赵秀兰的手攥紧了门边,指节泛白。她的喉结上下滚动了一下,发出“咕噜”一声。她的目光从沈慈的脸上移到走廊里,左右看了一下,像在确认有没有人。
然后她让开了身。
“进来。”
门开大了。
沈慈走了进去。
屋子里很暗。窗帘拉着,是那种老式的碎花窗帘,浅粉色底,大红花,料子已经洗得发白了,透不出多少光。客厅里弥漫着一股味道——剩饭、烟灰、还有潮湿的霉味,混在一起,闷闷的,像一间很久没开过窗的房间。

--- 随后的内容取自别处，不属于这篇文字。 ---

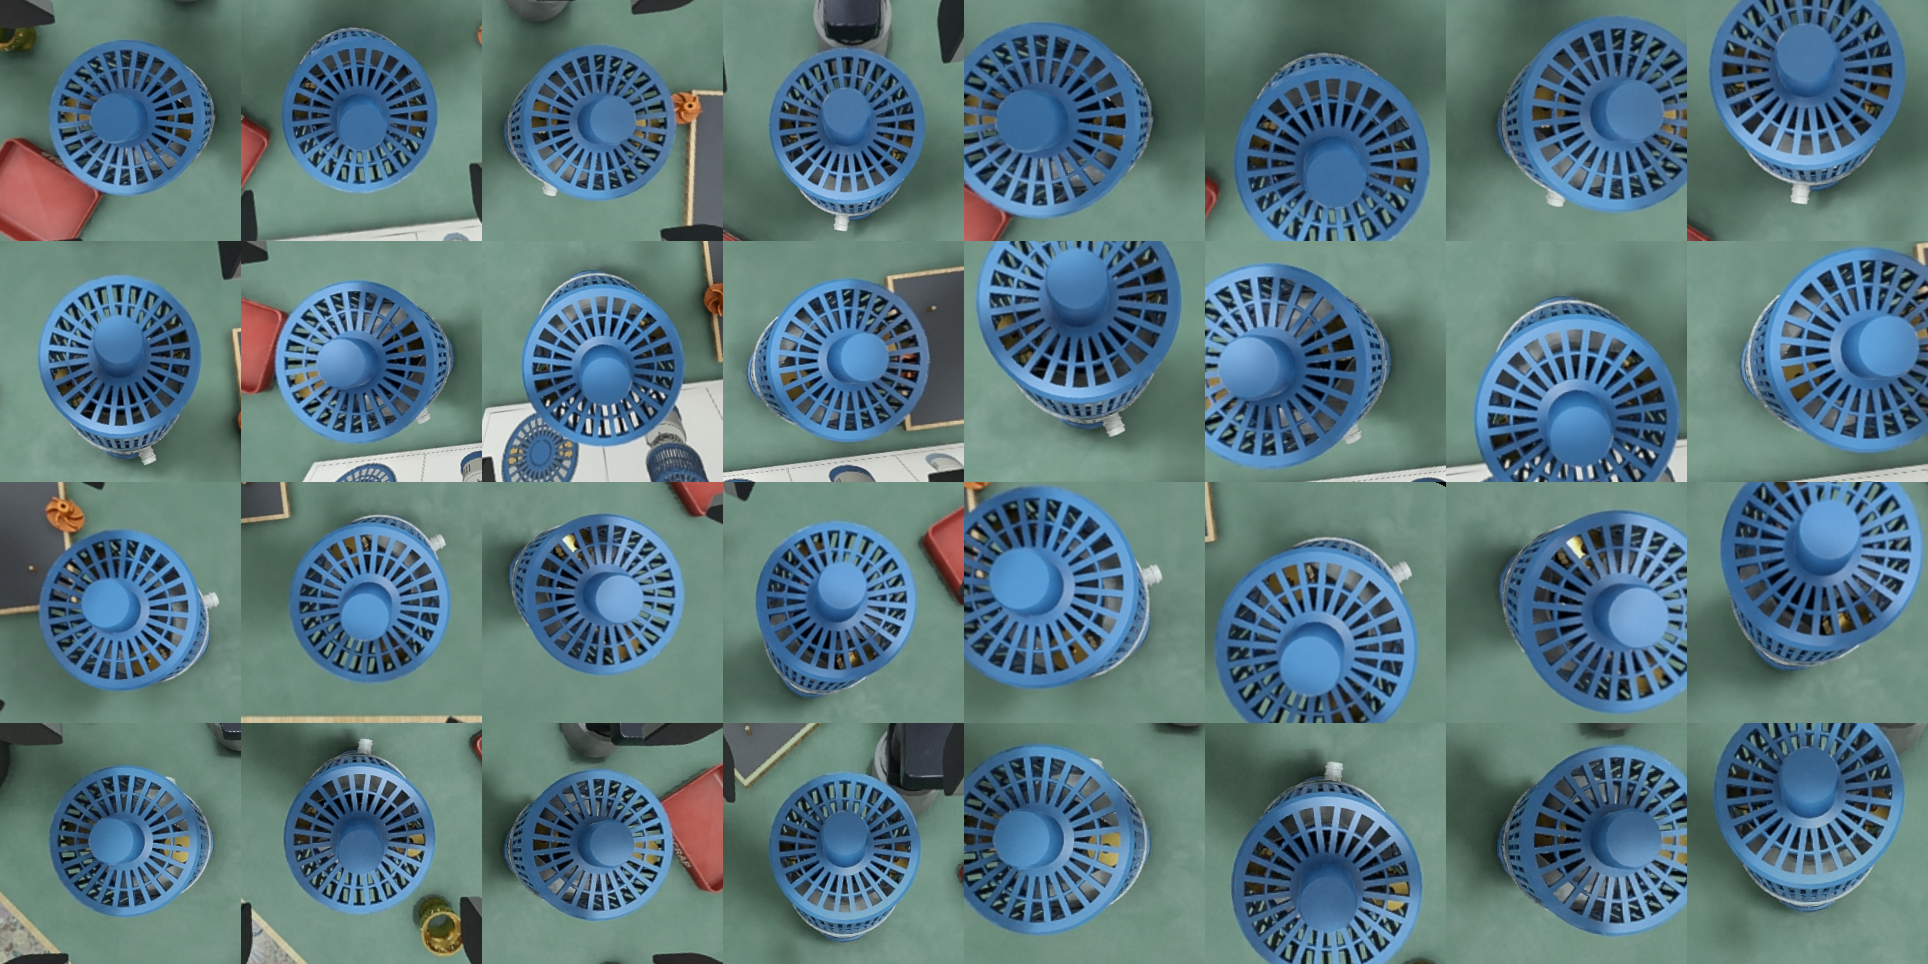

沙发上堆着东西。几件没叠的衣服——一件男式衬衫,袖口发黑;一条女式裤子,膝盖处起了球;还有一条毛毯,军绿色的,揉成一团扔在扶手上。茶几上全是外卖盒,白色的塑料盒子摞在一起,盖子上沾着干掉的油渍。盒子里还有剩饭,米饭已经发黄了,有几粒上长了绿毛。烟灰缸满了,烟头像一具具小小的尸体,横七竖八地堆着。
赵秀兰把沙发上的衣服推到一边,腾出一小块地方。“坐。”
沈慈没有坐。她站在客厅中间,目光落在墙上。墙上挂着一张照片——一个老太太,白发,皱纹很深,穿着一件藏青色的棉袄,坐在一把藤椅上,怀里抱着一个小女孩。小女孩扎着两个小辫子,穿着红色的棉袄,手里拿着一颗糖。